Já se passaram 36 anos que deixou a presidência da República o último militar, originário das forças da Cavalaria do Exército, João Batista Figueiredo, que engoliu, pela aprovação do Congresso Nacional, a lei da anistia dos políticos banidos pelo Movimento Militar de 64. Figueiredo tinha um costume de ser franco com a realidade dos fatos e teve oportunidade de afirmar, na ocasião, que o povo brasileiro iria ter vergonha dos políticos que viessem a assumir o poder depois do ciclo militar ao pelo término do seu mandato na presidência da República.
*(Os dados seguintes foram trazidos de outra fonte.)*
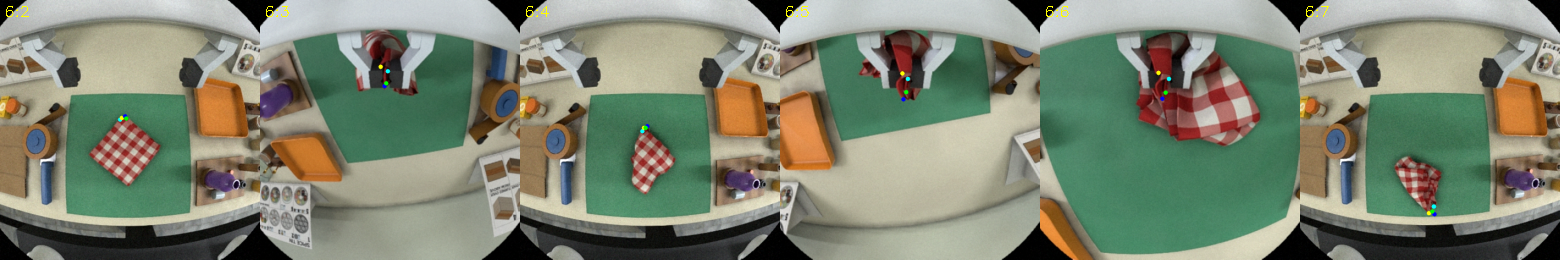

A tragédia brasileira começou exatamente no dia da saída do presidente Figueiredo do poder, quando o presidente eleito, Tancredo Neves (o melhor presidente da República da história brasileira, porque eleito, morreu sem assumir o poder) e, por imposição de Ulysses Guimarães tomou posse o vice de Tancredo, José do Sarney, tomando o poder em assalto, sem ter direito, quando o certo seria, iminente, o presidente do Congresso assumir e convocar novas eleições.

Não vamos voltar ao passado, com todas trapaças ocorridas na administração do formidável José do Sarney. Nada depois de Sarney prestou no Brasil, de governantes. Até que vem a história “nada como o tempo, para ensinar às pessoas que nada resiste a ele”.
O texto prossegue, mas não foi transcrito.